Cándida Vásquez es la menor de seis hijos en una familia clásica, de esas que hoy no abundan. El padre en el trabajo y la madre en la casa al cuidado de los niños.  

La medallista de oro de los Juegos Panamericanos en la categoría de los 48 kilogramos sorprendió a sus padres a los 16 años cuando decidió aprender un deporte y su elección fue el levantamiento de pesas. 

El padre, Eligio Vásquez, estaba ocupado en el mercado pues trabajaba de sol a sol para sacar a su familia a camino con un triciclo en el que cargaba víveres y verduras. Así que las decisiones de la casa recaían en la madre, Aida Hernández.

“Yo estaba negativa al principio. No me gusta que mis hijos estén en la calle”, fue la primera reacción de Aida. “La doña es la que sabe de la casa, yo solo voy al mercado”, se zapateó Eligio, siempre apegado al papel de proveedor del hogar. 

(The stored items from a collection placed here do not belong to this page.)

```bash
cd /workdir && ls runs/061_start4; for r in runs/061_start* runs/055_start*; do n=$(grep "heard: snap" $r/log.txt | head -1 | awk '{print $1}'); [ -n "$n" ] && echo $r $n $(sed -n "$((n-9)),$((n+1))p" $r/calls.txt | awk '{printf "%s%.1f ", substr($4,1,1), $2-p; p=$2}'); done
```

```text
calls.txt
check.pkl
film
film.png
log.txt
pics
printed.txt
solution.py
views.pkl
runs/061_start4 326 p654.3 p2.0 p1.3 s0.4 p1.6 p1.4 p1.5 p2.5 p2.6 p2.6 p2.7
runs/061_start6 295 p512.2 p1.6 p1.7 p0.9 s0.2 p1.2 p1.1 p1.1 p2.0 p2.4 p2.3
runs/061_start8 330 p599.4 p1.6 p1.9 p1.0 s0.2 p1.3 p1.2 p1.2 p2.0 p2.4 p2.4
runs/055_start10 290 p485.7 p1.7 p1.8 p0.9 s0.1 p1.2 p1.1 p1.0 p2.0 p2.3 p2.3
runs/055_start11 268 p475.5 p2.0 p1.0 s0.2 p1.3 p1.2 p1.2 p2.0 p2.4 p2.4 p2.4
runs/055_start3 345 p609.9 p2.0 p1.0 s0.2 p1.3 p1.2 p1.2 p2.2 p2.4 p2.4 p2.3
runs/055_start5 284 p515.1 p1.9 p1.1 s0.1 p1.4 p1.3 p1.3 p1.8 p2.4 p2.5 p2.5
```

Lo de Cándida y la halterofilia fue amor a primera vista. La fortaleza en las piernas fue la clave para que la adolescente llamara la atención en el epicentro del levantamiento  de pesas en el país: el complejo deportivo de esta provincia, el mismo que dio a luz a las leyendas Wanda Rijo y Yudelquis Contreras y donde se han desarrollado figuras como Guillermina Candelario, María Carvajal y Beatriz Pirón, entre muchas otras. 

“Llegué el primer día y el entrenador Miguel Aponte me puso a hacer sentadillas. Hice 37 corridas y se sorprendieron”. Era el 13 de junio del 2009 y al año siguiente ya estaba viajando con la selección nacional. “En el 2011 me engancharon a la Policía Nacional para los Juegos Militares. Todo sucedió con rapidez”, exclamó.  

Doña Aida se tranquilizó pronto. “El entrenador, Miguel, vino a la casa en los días que ella comenzó a entrenar y me dijo que ella tenía futuro y que ellos la iban a cuidar. Ahí comencé a aceptar que ella saliera a los entrenamientos que eran de noche”, recordó. 

La distancia del complejo a su casa y la hora de los entrenamientos no amilanaron a Cándida, quien también ganó un oro en la modalidad de arranque de los Juegos Centroamericanos y del Caribe Veracruz 2014. “El complejo queda a más de dos kilómetros de mi casa materna y muchas veces tenía que regresar caminando por las noches”, relató. 
 
Río es la meta 
 
Cándida trabaja con el Campeonato Mundial en la mira. La cita es en Houston entre el 21 y el 29 de noviembre venidero. “Lo más próximo es el Mundial y luego los Juegos Olímpicos. Espero estar en ambos eventos, pero tengo que trabajar duro para estar en los Juegos Olímpicos que es el escenario en el que todos los atletas anhelamos  brillar”, expuso la monarca continental.
Cándida tiene 22 años y la competencia comienza internamente, ya que comparte categoría con la medallista de bronce de Toronto 2015, Beatriz Pirón. “Como país estamos muy fuertes, pero yo no compito con mis compañeras ni arriba ni debajo de la plataforma. Mi competencia es mi marca. Mis retos son las barras y los discos”, concluyó. 
 
Amor pesado  

 
En sus primeros entrenamientos, Cándida conoció a su esposo Vladimir, quien entonces era miembro de la preselección nacional, y como practicaban a la misma hora, pues el amor fluyó. “Me enamoró peleando. Siempre me cogía los hierros o hacía cosas para enfadarme”. Cada quien tiene su estilo. “Ya tenemos seis años juntos y nos complementamos muy bien”, agregó Vladimir. Mientras que  Cándida es la única atleta de su familia, su esposo tiene una herencia en esta disciplina ya que su padre, Angel Bernal, fue parte del equipo nacional.      
“Estoy fuera del levantamiento de pesas ahora, pero es algo que me sigue apasionando porque lo practiqué desde niño. Es el deporte que me llena y ahora lo vivo por vía de Cándida, y sus triunfos son míos”, manifestó Vladimir.

RÉCORD PANAMERICANO
181kilos
Impuso una marca para citas continentales por su total. Levantó 81 kilogramos en la modalidad de arranque y 100 en envión.